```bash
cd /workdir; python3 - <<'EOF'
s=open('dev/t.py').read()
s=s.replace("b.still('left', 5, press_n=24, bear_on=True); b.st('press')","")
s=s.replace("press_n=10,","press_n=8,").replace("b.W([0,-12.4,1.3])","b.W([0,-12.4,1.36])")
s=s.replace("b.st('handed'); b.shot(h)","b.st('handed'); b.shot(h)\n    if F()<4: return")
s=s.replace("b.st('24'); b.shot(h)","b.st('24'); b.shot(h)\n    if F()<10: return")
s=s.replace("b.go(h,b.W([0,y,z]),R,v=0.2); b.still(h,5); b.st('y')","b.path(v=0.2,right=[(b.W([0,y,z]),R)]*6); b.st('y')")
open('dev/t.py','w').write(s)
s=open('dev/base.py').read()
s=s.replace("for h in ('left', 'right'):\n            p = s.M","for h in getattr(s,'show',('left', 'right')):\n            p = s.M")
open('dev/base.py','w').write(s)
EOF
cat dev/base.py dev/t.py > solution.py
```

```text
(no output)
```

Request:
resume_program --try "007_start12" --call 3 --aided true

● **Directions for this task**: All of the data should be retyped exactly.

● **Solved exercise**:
```bash
cd /workdir; python3 - <<'EOF'
s=open('dev/t.py').read()
s=s.replace("b.still('left', 5, press_n=24, bear_on=True); b.st('press')","")
s=s.replace("press_n=10,","press_n=8,").replace("b.W([0,-12.4,1.3])","b.W([0,-12.4,1.36])")
s=s.replace("b.st('handed'); b.shot(h)","b.st('handed'); b.shot(h)\n    if F()<4: return")
s=s.replace("b.st('24'); b.shot(h)","b.st('24'); b.shot(h)\n    if F()<10: return")
s=s.replace("b.go(h,b.W([0,y,z]),R,v=0.2); b.still(h,5); b.st('y')","b.path(v=0.2,right=[(b.W([0,y,z]),R)]*6); b.st('y')")
open('dev/t.py','w').write(s)
s=open('dev/base.py').read()
s=s.replace("for h in ('left', 'right'):\n            p = s.M","for h in getattr(s,'show',('left', 'right')):\n            p = s.M")
open('dev/base.py','w').write(s)
EOF
cat dev/base.py dev/t.py > solution.py
```

```text
(no output)
```

Request:
resume_program --try "007_start12" --call 3 --aided true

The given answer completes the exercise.